The Washington arms, now used by the District of Washington, DC, are an intermediate case. The Colonial Washington family probably *were* descendants of the Wessingtons (Washingtons) of Washington Old Hall, Durham (now Tyne and Wear), England. But exactly how they were connected, and whether they could use the arms undifferenced, is undetermined. Again, nobody bothered about it...and with the arms now territorial rather than personal, nobody is going to.
A few prominent families wanted to put their right to a coat of arms totally beyond question, and contacted the College of Arms directly. The Scarburghs of Accomack County, Virginia, had never been armigerous, but they wanted to be, so they paid the fees to have arms drawn up specifically for them and their descendants. The Famous Lees of Virginia wanted to stake their claim to descent from Lee of Coton, and had the assistance of an ally inside the College of Arms (John Gibbon, Bluemantle Pursuivant, who had worked for Col. Richard Lee "the Immigrant" in his younger days) - but even so, what was authorized for them was Lee of Coton quartered with Astley of Nordley, based on the family tradition of marriage with an Astley heiress. (Eyton, in his "Antiquties of Shropshire", eventually unearthed the precise transmission of property.) But descendants - or, especially, antecedents - of the Coton Hall Lees in England would use the Lee device unquartered.

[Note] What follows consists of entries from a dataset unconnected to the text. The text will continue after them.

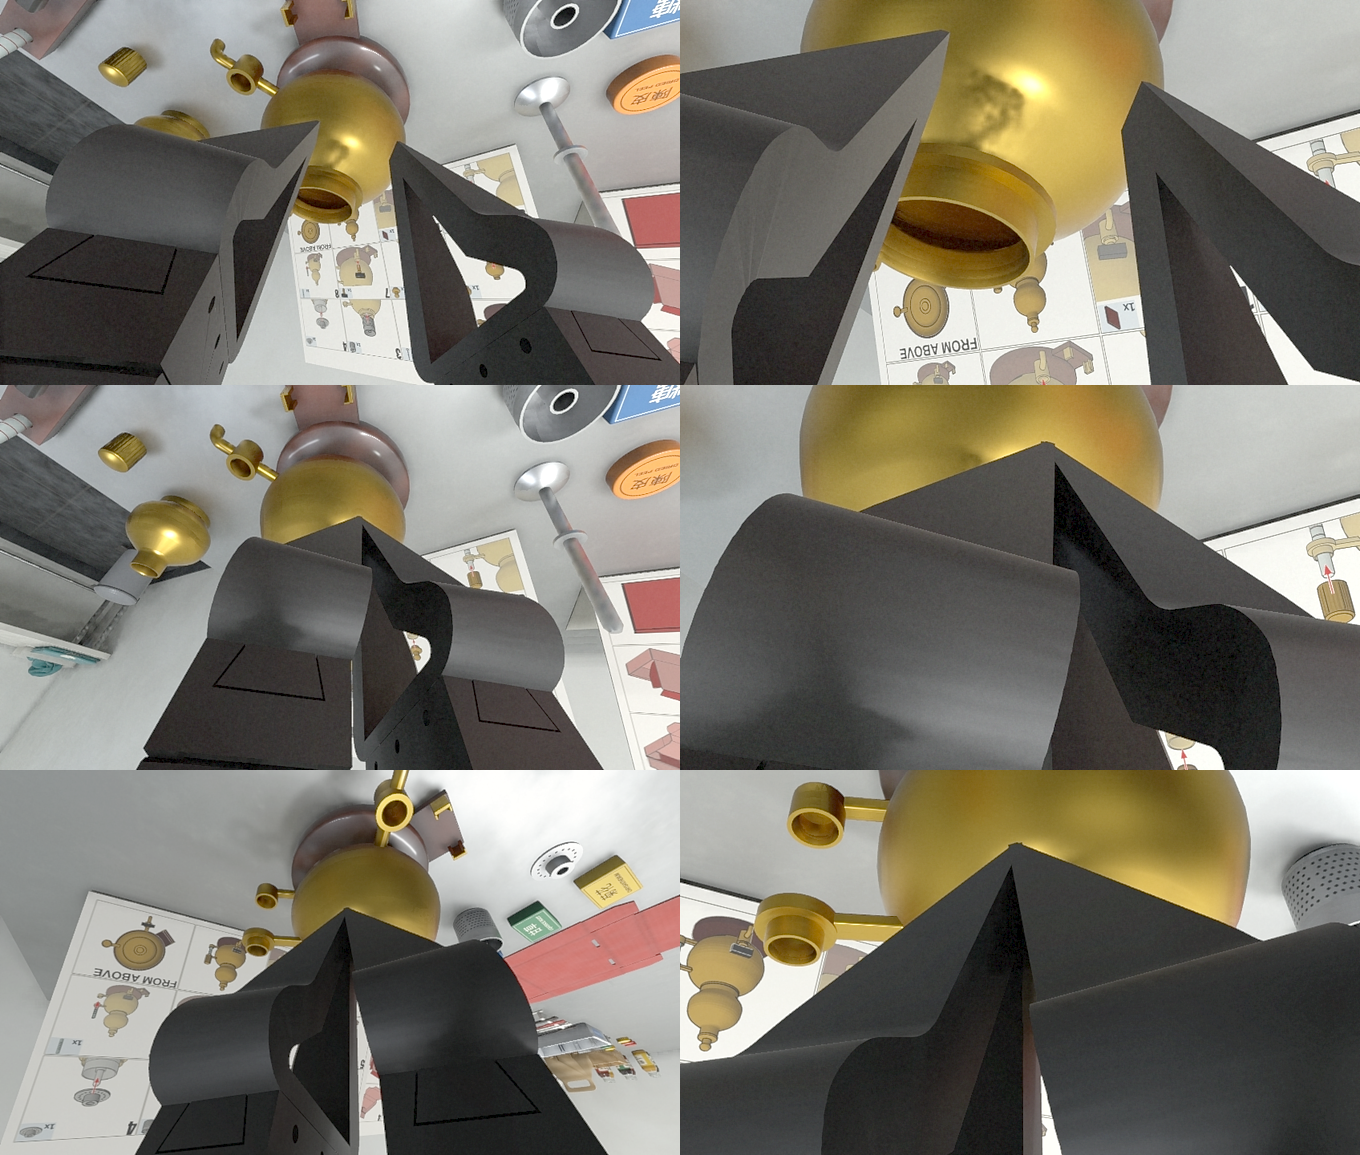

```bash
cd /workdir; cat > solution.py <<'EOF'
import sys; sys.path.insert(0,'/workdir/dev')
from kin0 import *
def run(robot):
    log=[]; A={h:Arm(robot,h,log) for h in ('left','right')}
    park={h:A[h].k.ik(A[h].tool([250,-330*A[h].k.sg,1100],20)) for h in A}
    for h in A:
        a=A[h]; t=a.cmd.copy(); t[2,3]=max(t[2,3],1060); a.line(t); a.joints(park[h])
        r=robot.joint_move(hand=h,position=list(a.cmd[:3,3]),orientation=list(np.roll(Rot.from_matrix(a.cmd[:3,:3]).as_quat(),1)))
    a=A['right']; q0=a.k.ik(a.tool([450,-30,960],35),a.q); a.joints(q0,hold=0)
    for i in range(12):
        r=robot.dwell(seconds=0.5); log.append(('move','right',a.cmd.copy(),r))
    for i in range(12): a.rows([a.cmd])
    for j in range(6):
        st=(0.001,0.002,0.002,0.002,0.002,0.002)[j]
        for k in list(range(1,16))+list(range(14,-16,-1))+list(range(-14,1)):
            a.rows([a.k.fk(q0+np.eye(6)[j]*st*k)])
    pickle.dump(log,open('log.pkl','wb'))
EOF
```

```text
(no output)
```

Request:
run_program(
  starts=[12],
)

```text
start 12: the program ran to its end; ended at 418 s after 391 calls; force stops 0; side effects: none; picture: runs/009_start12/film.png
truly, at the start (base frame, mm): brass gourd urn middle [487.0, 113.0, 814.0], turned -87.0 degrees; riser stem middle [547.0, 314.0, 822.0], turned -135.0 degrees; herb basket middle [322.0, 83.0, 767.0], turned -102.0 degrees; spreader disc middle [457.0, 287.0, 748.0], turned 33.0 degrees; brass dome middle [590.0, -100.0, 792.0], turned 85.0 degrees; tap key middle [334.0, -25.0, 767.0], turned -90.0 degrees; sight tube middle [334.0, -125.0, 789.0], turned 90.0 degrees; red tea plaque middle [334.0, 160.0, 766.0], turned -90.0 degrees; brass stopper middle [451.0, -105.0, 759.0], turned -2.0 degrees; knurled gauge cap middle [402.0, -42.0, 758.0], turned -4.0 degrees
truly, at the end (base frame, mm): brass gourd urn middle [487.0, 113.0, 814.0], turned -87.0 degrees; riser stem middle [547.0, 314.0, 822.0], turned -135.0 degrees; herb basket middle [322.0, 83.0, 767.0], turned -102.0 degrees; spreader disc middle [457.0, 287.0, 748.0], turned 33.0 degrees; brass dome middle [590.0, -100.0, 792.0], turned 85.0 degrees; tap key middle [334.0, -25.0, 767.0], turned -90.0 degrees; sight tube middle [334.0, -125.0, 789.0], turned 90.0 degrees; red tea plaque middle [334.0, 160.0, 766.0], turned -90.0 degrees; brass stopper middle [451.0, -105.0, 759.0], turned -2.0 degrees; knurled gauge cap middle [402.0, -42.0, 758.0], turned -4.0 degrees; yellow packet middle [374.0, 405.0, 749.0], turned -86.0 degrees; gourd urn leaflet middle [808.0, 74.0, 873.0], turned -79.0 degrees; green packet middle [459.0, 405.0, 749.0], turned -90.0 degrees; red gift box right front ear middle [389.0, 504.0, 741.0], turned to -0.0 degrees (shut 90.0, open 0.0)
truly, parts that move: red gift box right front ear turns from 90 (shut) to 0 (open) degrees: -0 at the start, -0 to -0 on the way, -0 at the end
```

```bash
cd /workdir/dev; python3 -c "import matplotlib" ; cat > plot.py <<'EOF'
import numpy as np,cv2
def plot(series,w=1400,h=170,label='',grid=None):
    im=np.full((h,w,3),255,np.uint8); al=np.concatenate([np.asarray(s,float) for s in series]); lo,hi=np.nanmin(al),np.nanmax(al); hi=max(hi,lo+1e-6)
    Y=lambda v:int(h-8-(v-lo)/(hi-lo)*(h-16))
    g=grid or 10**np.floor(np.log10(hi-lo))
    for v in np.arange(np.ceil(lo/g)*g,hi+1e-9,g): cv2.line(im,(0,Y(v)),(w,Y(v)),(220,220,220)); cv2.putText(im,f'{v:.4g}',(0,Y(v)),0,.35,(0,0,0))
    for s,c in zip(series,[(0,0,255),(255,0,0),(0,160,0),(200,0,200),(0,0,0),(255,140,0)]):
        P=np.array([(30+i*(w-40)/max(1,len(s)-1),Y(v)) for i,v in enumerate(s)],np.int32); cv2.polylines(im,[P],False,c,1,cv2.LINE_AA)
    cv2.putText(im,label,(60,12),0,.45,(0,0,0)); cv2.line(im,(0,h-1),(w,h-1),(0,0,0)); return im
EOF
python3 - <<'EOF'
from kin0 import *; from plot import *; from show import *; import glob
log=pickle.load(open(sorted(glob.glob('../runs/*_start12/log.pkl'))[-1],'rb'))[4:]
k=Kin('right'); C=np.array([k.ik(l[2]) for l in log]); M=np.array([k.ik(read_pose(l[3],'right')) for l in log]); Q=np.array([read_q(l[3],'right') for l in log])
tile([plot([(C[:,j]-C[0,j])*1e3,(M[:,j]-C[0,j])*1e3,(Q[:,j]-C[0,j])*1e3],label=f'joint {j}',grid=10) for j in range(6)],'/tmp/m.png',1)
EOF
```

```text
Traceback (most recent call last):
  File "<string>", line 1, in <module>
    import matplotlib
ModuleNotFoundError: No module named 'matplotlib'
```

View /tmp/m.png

As far as is known, only one Colonial resident had an undeniable claim, not only to arms, but to membership in the lesser nobility, that being Thomas Fairfax, sixth Baron Fairfax of Cameron, who came to Virginia as a young man to see exactly what he had inherited from his mother's family (the Culpepers), liked what he saw, and settled down and stayed. (He hired a young surveyor named George Washington - see above - to mark out the boundaries of exactly what he owned.) But Lord Fairfax had no children (it is said he went to America in the first place because of disappointment in love), and the later history of Fairfax of Cameron is, well, complicated.